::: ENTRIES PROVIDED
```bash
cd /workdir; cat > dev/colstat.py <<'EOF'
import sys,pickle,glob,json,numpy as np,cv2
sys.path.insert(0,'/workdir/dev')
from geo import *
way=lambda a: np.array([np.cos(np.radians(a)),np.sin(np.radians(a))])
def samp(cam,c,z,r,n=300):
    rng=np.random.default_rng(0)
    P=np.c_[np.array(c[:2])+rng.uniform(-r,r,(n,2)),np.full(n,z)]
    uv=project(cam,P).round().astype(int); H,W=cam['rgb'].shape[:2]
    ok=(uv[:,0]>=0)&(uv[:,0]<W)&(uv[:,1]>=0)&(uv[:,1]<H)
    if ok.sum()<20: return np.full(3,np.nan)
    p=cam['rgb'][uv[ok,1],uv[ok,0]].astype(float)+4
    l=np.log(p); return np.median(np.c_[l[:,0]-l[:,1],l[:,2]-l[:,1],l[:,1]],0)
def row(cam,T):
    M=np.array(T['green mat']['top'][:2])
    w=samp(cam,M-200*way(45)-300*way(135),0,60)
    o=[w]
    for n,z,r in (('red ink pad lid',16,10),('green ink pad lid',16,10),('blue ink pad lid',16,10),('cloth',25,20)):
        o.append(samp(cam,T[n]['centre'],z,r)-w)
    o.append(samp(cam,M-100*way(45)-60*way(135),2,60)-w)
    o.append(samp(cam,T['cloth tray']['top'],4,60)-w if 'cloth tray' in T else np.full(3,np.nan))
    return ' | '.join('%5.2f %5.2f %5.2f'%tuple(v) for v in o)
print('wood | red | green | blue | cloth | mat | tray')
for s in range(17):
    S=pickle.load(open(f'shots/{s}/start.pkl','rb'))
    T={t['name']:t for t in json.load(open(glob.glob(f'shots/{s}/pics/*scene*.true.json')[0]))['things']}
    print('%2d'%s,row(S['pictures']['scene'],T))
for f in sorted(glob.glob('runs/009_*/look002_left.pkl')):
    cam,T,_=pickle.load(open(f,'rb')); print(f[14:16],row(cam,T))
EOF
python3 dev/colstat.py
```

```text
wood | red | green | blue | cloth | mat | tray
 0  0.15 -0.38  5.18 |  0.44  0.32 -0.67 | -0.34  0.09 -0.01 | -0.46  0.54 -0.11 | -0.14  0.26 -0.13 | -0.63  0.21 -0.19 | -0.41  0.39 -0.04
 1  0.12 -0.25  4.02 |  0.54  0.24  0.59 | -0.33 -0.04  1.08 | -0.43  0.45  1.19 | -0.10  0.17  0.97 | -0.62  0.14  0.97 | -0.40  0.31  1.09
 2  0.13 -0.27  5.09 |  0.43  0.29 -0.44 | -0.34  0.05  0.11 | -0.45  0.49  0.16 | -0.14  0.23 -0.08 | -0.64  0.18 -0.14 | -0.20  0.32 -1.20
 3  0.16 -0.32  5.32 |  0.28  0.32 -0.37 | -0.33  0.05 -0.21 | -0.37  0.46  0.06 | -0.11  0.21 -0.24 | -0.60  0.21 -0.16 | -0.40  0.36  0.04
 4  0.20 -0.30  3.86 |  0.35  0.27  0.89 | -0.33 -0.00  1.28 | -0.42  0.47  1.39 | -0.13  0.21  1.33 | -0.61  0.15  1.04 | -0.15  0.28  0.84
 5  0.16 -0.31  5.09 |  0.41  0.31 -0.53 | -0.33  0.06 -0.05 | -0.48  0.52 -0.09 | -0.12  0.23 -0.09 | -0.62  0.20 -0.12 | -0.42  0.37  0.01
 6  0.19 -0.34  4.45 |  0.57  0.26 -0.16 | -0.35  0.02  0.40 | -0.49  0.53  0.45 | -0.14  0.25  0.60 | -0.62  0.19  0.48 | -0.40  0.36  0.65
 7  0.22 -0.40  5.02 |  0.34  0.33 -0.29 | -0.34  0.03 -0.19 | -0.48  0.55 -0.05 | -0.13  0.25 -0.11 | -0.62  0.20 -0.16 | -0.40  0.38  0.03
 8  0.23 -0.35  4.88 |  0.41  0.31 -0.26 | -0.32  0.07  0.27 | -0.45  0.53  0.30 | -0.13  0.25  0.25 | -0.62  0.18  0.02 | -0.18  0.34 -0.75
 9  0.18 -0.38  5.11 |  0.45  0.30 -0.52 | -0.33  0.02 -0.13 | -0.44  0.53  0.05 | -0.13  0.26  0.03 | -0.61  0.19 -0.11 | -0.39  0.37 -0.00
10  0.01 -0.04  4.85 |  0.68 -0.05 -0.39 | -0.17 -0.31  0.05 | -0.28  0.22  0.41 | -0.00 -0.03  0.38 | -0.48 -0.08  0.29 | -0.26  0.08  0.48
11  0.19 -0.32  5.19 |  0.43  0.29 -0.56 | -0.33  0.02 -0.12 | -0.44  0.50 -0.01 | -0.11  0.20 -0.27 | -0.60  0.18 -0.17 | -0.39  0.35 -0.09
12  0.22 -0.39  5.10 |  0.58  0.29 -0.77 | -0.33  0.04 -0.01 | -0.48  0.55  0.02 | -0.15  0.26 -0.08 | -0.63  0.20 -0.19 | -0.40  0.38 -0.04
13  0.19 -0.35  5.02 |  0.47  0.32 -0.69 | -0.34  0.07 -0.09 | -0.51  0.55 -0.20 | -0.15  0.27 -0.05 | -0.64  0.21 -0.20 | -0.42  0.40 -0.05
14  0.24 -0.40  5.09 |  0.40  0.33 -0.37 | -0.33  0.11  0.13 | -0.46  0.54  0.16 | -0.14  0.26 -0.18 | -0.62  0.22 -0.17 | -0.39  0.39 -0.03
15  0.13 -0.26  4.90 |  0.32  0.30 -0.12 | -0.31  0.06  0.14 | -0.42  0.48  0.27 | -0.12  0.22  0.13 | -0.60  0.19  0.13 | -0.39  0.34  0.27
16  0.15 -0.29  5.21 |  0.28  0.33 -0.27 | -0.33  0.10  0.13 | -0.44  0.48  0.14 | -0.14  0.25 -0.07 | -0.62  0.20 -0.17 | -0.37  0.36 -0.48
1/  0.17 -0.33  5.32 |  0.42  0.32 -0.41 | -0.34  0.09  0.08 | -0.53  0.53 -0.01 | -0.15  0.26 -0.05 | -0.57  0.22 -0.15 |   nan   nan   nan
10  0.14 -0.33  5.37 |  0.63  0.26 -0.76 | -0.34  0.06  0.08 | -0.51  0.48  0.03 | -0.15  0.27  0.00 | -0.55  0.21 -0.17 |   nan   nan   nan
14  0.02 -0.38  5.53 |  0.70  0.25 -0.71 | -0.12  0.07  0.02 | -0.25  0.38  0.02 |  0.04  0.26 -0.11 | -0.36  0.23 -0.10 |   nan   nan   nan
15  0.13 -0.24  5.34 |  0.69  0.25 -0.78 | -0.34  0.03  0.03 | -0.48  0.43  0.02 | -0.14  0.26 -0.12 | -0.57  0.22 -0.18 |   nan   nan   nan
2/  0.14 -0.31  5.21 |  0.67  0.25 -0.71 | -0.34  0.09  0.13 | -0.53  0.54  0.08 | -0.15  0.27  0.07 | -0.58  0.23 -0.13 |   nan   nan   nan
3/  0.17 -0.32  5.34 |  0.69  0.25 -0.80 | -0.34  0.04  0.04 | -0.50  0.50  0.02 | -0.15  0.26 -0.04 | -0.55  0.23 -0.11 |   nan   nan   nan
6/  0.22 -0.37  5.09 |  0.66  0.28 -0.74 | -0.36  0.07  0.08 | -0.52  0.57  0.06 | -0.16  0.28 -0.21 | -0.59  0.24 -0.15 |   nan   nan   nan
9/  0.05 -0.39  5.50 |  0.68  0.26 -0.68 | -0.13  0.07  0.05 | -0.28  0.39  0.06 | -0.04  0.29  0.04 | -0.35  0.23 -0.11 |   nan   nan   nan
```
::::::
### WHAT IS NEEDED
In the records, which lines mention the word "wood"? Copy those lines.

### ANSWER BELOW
print('wood | red | green | blue | cloth | mat | tray')
wood | red | green | blue | cloth | mat | tray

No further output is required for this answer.